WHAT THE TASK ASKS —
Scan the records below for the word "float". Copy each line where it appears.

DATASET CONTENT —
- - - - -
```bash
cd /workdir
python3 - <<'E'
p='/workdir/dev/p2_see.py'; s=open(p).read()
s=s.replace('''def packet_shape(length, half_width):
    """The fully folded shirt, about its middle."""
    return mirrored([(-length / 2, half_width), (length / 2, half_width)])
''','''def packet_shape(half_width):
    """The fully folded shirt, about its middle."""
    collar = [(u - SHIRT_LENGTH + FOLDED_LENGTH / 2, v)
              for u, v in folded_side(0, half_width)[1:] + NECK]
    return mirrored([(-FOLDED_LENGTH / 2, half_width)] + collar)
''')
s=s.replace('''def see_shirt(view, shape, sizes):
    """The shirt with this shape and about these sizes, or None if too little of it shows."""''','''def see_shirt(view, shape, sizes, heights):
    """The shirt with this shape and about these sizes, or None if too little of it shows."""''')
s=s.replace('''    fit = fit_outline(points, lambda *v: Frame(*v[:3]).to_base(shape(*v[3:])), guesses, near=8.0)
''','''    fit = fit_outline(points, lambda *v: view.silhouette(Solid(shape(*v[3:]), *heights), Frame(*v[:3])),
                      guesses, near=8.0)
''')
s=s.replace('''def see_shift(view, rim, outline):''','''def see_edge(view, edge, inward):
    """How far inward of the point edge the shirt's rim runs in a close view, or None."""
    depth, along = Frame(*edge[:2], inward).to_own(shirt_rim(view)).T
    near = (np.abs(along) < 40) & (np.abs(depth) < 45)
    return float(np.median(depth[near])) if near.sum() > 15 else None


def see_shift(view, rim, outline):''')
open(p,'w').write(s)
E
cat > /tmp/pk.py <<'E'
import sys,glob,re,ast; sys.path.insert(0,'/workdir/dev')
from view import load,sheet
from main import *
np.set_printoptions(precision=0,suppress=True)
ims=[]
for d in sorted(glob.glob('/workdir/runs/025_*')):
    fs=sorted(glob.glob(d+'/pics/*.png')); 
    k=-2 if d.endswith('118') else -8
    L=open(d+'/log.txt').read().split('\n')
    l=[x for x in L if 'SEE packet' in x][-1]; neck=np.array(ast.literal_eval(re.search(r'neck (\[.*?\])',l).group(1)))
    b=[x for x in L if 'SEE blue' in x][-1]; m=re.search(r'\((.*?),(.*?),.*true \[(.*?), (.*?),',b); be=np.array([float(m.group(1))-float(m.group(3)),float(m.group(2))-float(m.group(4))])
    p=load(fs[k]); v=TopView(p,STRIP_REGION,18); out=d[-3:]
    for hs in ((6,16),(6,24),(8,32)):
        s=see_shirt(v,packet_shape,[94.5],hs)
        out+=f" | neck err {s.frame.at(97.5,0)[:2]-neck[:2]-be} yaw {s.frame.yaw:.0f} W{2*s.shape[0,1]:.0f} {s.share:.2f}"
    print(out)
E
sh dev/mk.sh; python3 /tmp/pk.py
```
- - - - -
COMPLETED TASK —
    return float(np.median(depth[near])) if near.sum() > 15 else None
    b=[x for x in L if 'SEE blue' in x][-1]; m=re.search(r'\((.*?),(.*?),.*true \[(.*?), (.*?),',b); be=np.array([float(m.group(1))-float(m.group(3)),float(m.group(2))-float(m.group(4))])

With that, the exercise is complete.